Percepção de avatar, ambiente físico e digital

Um dos pilares da existência do metaverso, importante trazer à tona, é o conceito de avatarização. E o melhor jeito que já encontrei para explicar isso é pensar que esse novo ambiente será como um jogo aberto do The Sims — ou, para quem é das antigas, o Habbo Hotel. Isso implica dizer que, para habitar aquele espaço e criar conexão com as pessoas, será necessário criar um avatar. E aí, as possibilidades são inúmeras, não há limites para a criatividade… e nem para as ações feitas por esse novo usuário que, embora seja controlado por uma pessoa de verdade, não é exatamente real.

O grande receio da nova era do metaverso está em entender o que dentro dele traz consequências reais e quais serão os limites nos quais que a falta de realidade palpável abre brechas para crimes. Se um usuário, por meio de um avatar, por exemplo, agredir sexualmente outro usuário… Ele irá preso no metaverso, no mundo físico ou em ambos?

É o que está em julgamento com o caso de Nina Jane Patel, que afirmou ter sido sexualmente abusada no novo metaverso do Meta, ex-Facebook, o Horizon Worlds. “Após 60 segundos que entrei na plataforma, fui assediada verbal e sexualmente por 3-4 avatares masculinos, com vozes masculinas, essencialmente. Praticamente estupraram meu avatar e eu tirei fotos – enquanto eu tentava fugir. Eles gritaram ‘não finja você não amou’ e ‘vá se esfregar na foto’”, destacou ela ao portal Medium.

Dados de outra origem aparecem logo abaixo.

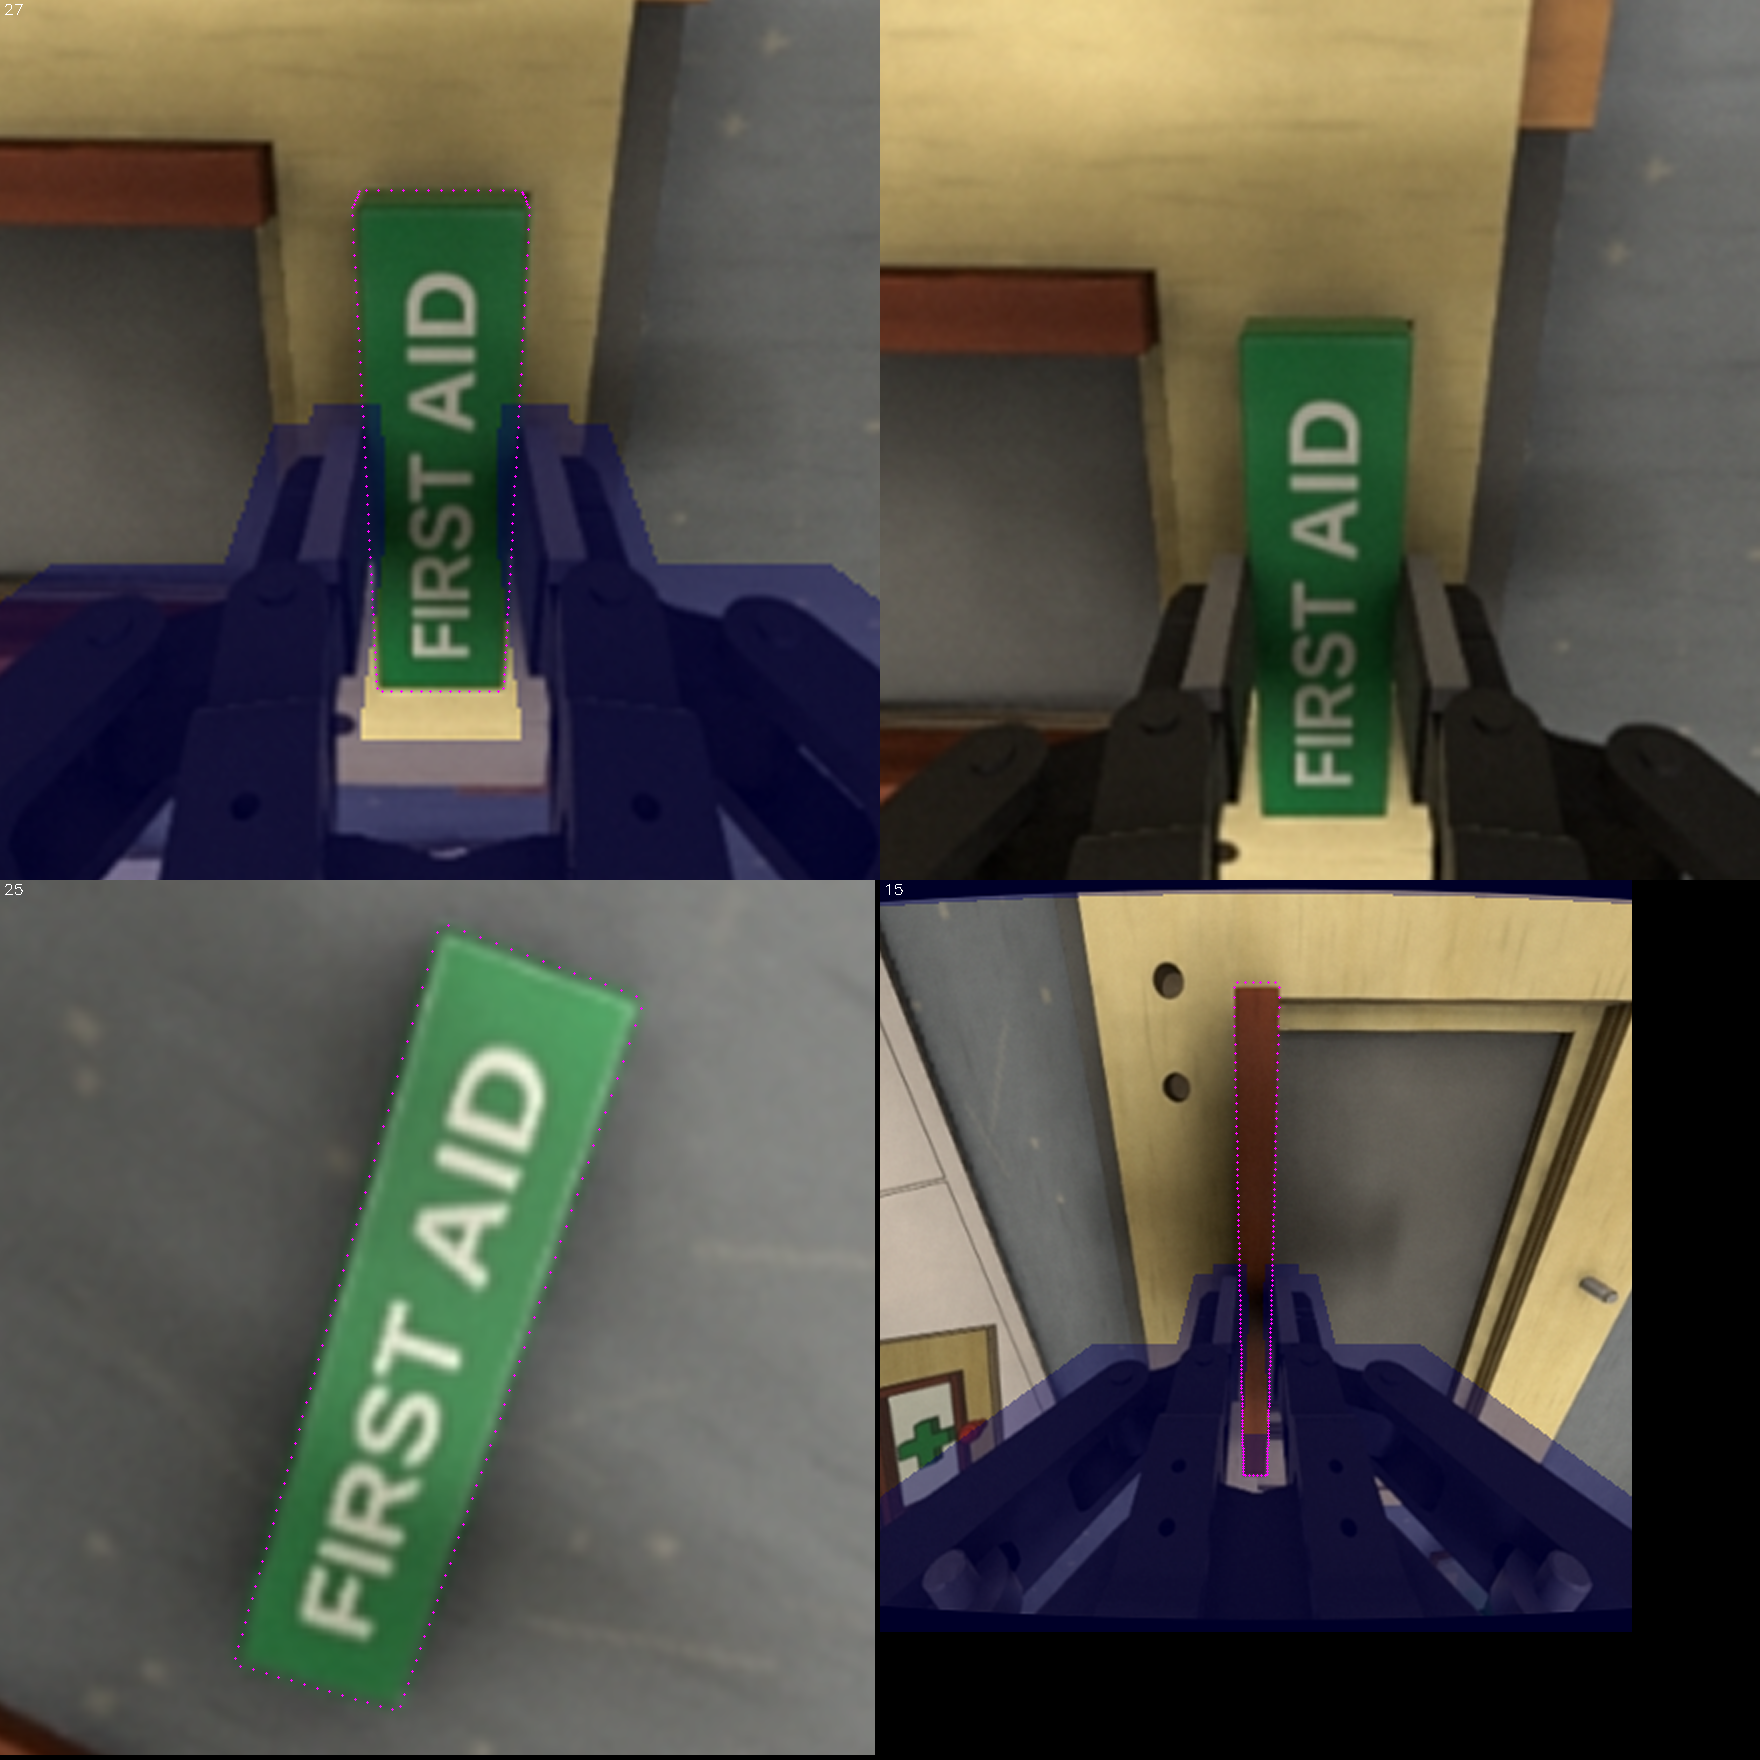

A falta de regulamentação é evidente nesse caso e revela quantas consequências esse universo pode trazer aos consumidores. Assim, em um momento no qual as empresas se atiram de maneira desesperada, quase como em uma corrida velada, dentro de um metaverso que até então não foi eficientemente estabelecido em suas regras e limites, permanece meu questionamento inicial: qual será a definição mais próxima de “real” em 2022?